Poetas con Luz AmbienteAntonio Gutiérrez

Poetas con Luz Ambiente, Antonio Gutiérrez González de Mendoza

Amo las dudas y los secretos, los caminos y las nostalgias y en ese contexto intento huir de las evidencias, procurando sugerir, conmover, emocionar, siguiendo siempre la brújula del azar y la belleza. La poesía nace de la tensión del alma y del lenguaje y es reflexión y meditación, elixir que sana las heridas del intelecto, si no tal vez no sea nada.

Antonio Gutiérrez González de Mendoza, ya figuraba en la primera Antología que la Biblioteca de Autores Manchegos, editaba ya hace muchos años, por lo tanto este documento gráfico no puede obviarlo. Ya iniciado junio de 2021, tuvimos la primera conversación telefónica y es ahora con el otoño mediado cuando se lleva a cabo la sesión.

Eligió lo jardines del Prado como podría haber elegido otro lugar , cualquier sitio es ideal para él. El día, muy luminoso de cielo limpio, tuvimos que buscar las sombras, y así evitar el efecto de los rayos del sol directo sobre el gesto.

Durante la conversación coincidimos en algunas cuestiones.

Cualquier creación artística sea del género que sea, no es mejor o peor dependiendo del nombre del autor, independientemente que la trayectoria es un elemento a tener en cuenta, pero no es una “conditio sine qua non”, para que nos guste más o menos.

En algún caso si un poema, no llevase una determinada firma, “lo mismo la valoración cambiaría”.

Le gusta que su poesía sea culta.

Antonio Gutierrez ©Pepe J Galanes

Antonio Gutiérrez González de Mendoza

Después de contemplar tantos y tantos ocasos, descreído que siempre fui, hoy apenas quedan ídolos en mis templos.
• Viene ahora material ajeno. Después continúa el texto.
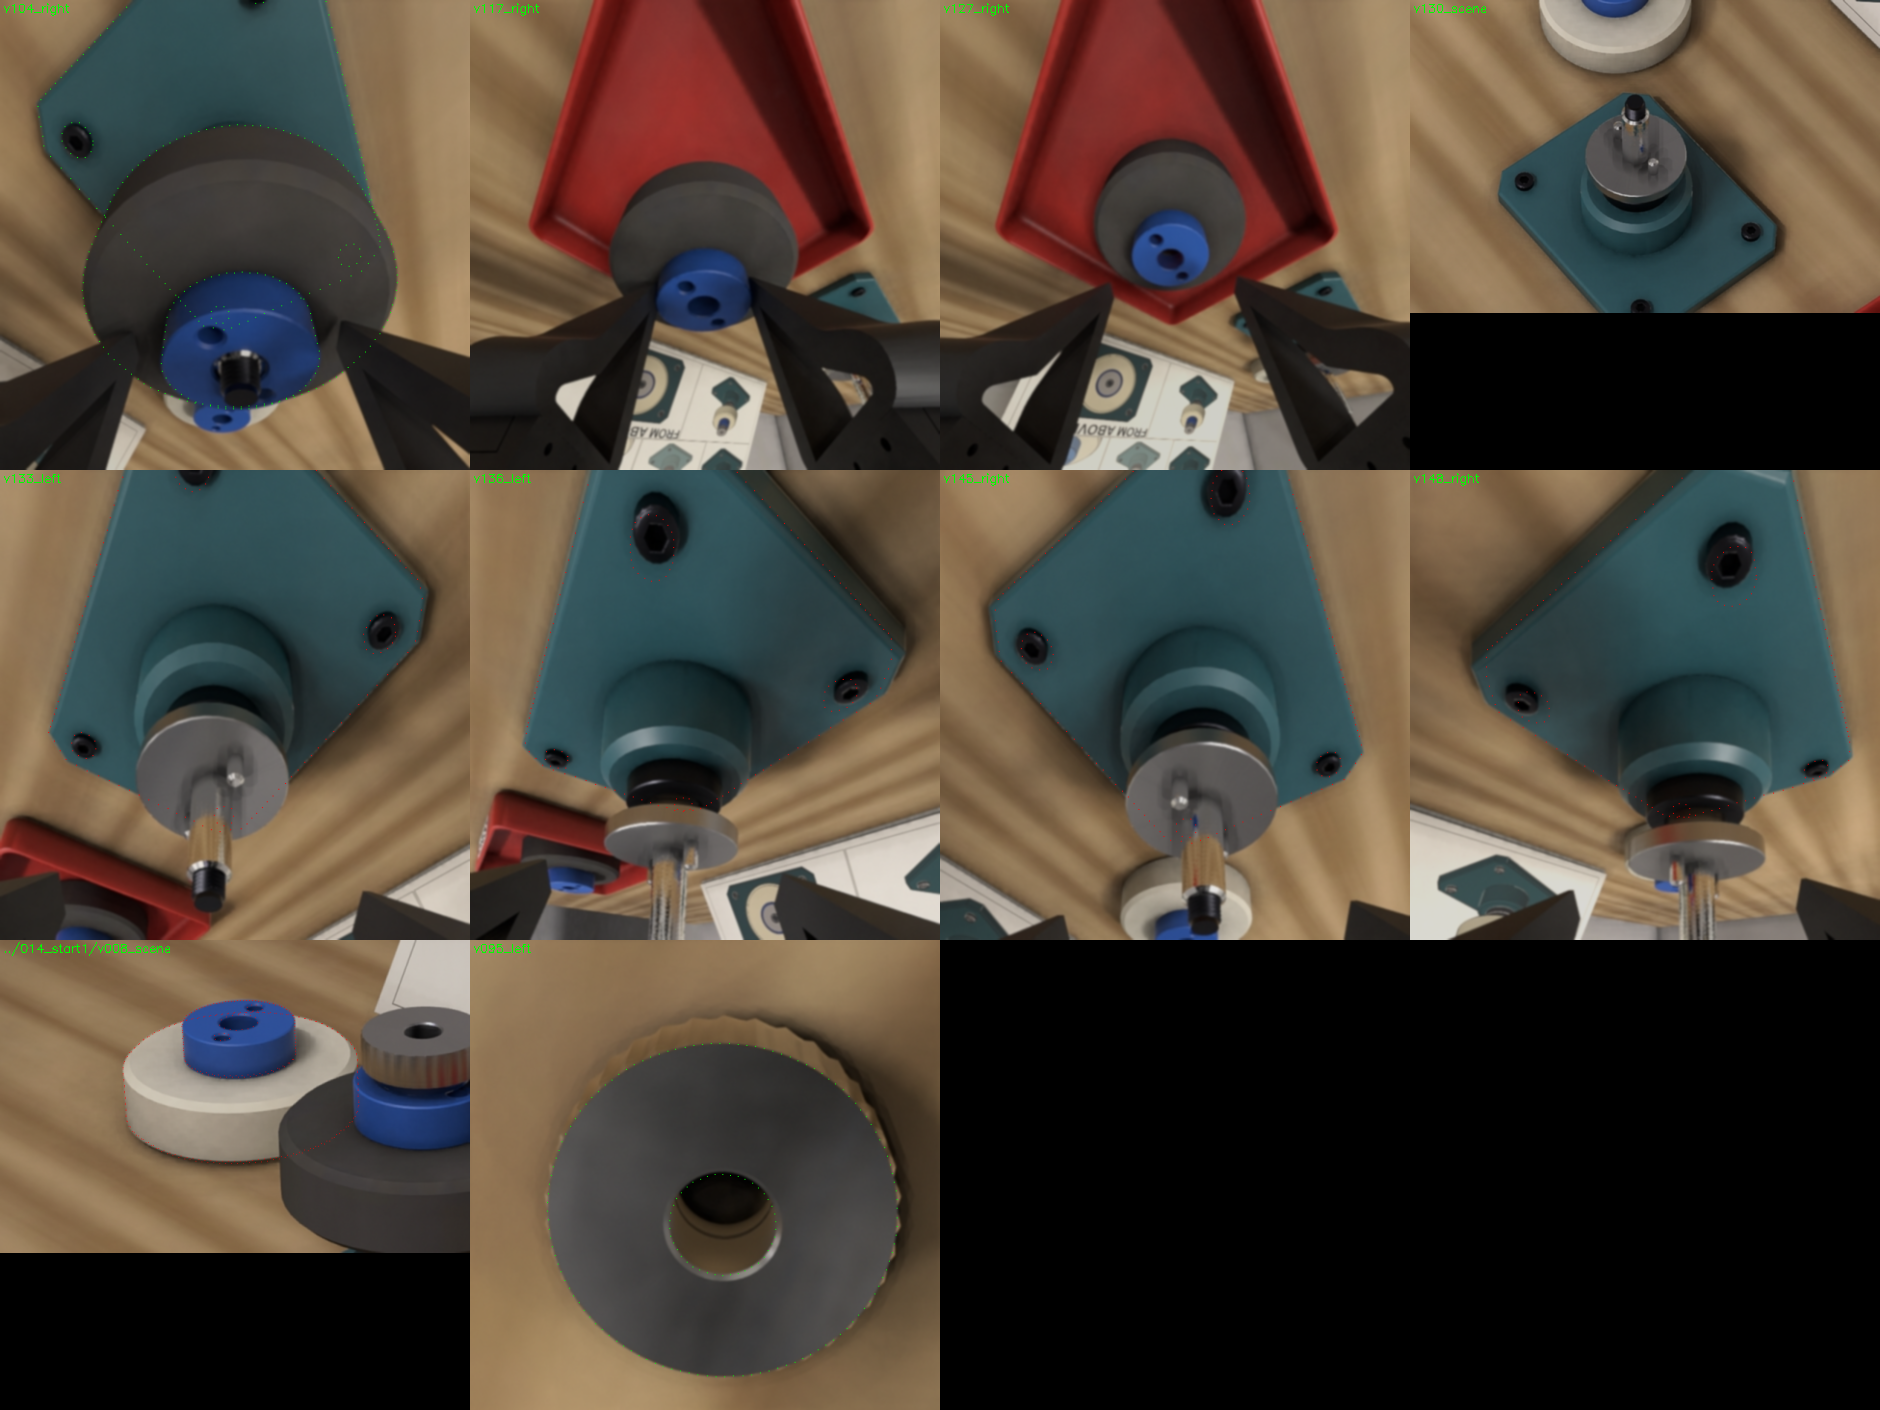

De todos modos, aún me detengo a escuchar los ecos del surrealismo en ese juego que es para mí la poesía. Amo las dudas y los secretos, los caminos y las nostalgias y en ese contexto intento huir de las evidencias, procurando sugerir, conmover, emocionar, siguiendo siempre la brújula del azar y la belleza. La poesía nace de la tensión del alma y del lenguaje y es reflexión y meditación, elixir que sana las heridas del intelecto, si no tal vez no sea nada.

Sigo amando los nombres propios que me surten de las coordenadas personales y espacio-temporales, donde yo tejo, la fragilidad de un mundo sutil e invertebrado, pero inmortal.

En definitiva, amo pensar, me apasiona escribir, me gusta leer en los labios de las cosas y sueño con volver, para siempre, al vientre de Sofía, mientras busco la inocencia de mi infancia, que aún vive, en los bosques encendidos de Nátakin.

Como podéis ver, algo no muy distinto de lo que deseaba Giacomo Casanova, cuando aceptó el cargo de bibliotecario que le ofrecía, en Bohemia, el conde de Waldstein.